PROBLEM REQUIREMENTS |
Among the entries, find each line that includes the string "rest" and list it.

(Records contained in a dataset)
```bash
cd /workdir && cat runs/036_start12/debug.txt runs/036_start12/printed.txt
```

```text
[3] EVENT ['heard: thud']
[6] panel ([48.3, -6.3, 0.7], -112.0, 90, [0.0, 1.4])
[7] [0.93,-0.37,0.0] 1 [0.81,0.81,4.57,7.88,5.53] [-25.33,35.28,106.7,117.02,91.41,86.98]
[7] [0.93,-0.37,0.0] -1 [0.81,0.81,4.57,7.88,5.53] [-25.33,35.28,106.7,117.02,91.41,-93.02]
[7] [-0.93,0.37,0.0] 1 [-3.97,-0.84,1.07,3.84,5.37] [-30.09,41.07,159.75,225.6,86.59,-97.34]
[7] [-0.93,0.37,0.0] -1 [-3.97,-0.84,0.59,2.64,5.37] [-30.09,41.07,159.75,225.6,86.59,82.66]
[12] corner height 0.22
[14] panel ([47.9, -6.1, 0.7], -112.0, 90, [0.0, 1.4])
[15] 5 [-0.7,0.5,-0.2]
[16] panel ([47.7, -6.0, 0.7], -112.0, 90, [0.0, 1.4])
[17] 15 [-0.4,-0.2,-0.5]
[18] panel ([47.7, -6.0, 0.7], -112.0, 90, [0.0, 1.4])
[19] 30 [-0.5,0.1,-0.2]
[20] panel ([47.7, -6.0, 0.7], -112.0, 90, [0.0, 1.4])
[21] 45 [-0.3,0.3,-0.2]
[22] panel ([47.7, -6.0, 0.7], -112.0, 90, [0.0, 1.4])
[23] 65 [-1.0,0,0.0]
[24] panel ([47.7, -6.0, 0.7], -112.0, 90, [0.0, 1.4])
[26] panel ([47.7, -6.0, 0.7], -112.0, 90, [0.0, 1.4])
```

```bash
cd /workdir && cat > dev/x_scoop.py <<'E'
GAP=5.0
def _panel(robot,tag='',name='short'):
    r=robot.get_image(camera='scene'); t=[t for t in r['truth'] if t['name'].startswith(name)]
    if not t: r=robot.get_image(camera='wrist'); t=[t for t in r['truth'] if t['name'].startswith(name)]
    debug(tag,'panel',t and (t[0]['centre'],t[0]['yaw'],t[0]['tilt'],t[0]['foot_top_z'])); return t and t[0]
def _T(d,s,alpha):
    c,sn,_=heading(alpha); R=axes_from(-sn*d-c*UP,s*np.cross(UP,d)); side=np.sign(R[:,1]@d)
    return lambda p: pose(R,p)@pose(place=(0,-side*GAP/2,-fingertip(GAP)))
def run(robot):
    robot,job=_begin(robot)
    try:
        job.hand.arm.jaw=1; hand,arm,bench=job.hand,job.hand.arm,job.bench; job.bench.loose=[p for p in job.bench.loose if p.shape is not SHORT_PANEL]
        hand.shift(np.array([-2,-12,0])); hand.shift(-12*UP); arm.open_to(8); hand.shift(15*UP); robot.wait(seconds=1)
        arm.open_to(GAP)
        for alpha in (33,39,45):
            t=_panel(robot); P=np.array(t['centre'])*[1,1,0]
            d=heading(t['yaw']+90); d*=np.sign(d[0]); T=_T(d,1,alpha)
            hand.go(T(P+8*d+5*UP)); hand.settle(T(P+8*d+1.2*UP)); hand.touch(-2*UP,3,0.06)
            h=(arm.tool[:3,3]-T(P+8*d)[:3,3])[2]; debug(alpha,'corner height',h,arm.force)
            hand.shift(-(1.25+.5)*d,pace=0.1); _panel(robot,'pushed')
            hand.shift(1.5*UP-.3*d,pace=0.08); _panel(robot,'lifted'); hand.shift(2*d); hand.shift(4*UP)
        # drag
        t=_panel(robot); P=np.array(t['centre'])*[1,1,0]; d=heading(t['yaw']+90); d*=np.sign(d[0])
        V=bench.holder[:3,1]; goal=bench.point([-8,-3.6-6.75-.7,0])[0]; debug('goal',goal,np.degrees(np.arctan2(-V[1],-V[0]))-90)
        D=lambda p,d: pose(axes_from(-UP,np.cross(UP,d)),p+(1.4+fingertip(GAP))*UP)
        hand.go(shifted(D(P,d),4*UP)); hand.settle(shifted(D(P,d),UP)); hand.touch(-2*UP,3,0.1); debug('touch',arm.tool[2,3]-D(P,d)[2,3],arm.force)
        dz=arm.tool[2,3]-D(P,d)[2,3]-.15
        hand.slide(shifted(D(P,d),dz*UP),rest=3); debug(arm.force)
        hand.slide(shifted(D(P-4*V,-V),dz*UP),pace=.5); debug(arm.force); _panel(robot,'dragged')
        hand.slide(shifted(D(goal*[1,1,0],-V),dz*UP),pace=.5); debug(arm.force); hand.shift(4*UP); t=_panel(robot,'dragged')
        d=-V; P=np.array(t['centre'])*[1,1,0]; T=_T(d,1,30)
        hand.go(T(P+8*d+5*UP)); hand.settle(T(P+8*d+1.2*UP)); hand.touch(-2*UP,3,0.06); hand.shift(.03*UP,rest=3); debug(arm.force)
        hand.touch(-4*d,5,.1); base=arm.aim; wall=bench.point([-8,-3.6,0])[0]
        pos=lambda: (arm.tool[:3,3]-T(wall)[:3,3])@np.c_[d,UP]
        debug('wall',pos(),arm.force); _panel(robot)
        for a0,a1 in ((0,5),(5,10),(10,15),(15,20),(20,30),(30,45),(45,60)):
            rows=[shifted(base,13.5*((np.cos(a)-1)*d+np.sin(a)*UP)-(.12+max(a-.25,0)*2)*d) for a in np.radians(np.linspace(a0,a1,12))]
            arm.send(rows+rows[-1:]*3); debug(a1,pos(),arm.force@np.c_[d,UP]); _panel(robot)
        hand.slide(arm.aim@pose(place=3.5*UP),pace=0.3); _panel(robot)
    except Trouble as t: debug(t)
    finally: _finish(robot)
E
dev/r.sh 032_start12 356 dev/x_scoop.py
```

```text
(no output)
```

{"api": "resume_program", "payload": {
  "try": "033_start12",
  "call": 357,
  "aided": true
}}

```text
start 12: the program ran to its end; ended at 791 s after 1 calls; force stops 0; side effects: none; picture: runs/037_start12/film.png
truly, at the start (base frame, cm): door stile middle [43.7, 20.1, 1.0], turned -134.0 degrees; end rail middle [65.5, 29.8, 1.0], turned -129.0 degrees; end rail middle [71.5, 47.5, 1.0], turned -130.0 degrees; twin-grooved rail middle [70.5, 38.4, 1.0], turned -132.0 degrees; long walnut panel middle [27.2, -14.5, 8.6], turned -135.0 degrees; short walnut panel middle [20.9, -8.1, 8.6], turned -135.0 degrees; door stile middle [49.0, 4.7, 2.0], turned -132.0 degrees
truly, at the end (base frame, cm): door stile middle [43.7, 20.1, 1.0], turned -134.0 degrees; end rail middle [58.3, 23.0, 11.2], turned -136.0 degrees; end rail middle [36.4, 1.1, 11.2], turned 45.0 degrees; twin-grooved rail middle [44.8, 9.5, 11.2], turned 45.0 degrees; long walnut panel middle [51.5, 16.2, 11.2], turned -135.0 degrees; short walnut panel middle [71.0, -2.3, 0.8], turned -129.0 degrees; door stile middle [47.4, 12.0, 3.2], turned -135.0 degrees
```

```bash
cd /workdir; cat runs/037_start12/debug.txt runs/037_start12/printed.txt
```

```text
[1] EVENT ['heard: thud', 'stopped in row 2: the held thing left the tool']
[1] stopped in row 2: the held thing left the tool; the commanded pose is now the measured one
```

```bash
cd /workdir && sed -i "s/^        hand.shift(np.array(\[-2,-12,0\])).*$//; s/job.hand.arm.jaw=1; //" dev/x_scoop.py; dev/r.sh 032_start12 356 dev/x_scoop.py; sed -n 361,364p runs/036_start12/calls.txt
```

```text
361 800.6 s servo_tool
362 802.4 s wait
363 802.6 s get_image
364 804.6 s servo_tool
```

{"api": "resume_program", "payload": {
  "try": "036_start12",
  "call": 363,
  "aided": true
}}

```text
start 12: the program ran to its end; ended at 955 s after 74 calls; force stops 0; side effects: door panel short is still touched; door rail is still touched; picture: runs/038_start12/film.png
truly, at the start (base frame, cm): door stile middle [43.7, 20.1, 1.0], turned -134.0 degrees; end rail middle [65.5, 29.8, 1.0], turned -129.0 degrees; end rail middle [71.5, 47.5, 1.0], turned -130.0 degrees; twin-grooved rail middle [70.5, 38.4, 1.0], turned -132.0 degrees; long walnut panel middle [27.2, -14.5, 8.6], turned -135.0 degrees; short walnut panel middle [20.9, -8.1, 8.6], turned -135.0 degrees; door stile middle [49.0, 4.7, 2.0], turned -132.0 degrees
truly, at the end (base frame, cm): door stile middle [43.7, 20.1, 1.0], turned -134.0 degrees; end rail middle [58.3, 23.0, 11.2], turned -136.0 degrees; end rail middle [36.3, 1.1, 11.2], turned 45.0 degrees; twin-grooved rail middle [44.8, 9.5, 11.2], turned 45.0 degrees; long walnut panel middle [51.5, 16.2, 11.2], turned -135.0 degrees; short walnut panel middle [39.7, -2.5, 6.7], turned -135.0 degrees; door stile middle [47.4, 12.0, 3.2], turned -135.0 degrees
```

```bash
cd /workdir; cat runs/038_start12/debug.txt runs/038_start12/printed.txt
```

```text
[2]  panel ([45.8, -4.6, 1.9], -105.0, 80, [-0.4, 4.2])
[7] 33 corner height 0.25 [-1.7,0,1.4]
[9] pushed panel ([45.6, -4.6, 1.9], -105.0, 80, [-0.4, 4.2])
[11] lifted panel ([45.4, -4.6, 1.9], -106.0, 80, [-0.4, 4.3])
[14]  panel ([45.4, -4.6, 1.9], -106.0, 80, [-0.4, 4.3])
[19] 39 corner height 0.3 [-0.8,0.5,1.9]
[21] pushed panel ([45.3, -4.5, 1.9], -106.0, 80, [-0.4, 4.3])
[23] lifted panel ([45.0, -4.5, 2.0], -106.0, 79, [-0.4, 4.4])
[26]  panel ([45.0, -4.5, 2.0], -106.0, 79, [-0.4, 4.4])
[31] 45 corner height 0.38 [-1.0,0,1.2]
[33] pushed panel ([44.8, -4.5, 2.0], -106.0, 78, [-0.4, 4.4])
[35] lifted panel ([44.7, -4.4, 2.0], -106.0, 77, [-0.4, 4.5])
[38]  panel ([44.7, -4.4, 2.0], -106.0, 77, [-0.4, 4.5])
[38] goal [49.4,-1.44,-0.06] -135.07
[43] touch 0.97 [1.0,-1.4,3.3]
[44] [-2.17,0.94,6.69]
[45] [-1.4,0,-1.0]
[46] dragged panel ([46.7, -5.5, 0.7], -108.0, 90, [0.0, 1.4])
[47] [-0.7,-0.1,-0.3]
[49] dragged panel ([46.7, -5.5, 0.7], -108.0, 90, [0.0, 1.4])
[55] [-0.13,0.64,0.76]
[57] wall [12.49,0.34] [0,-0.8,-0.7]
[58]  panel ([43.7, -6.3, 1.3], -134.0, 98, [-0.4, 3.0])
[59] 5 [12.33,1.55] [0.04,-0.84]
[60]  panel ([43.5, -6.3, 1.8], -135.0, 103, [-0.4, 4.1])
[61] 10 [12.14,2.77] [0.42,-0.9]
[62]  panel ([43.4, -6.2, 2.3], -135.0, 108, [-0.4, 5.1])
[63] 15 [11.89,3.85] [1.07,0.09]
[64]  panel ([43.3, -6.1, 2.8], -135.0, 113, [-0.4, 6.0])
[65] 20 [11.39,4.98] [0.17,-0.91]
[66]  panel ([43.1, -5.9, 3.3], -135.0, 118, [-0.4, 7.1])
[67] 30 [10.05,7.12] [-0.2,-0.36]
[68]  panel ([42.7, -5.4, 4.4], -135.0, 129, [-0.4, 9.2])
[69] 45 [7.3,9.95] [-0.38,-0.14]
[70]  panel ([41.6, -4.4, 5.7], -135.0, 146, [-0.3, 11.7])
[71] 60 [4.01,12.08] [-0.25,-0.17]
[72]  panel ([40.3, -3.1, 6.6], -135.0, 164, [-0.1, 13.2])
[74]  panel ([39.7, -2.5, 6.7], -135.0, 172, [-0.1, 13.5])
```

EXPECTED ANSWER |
        hand.slide(shifted(D(P,d),dz*UP),rest=3); debug(arm.force)
        hand.go(T(P+8*d+5*UP)); hand.settle(T(P+8*d+1.2*UP)); hand.touch(-2*UP,3,0.06); hand.shift(.03*UP,rest=3); debug(arm.force)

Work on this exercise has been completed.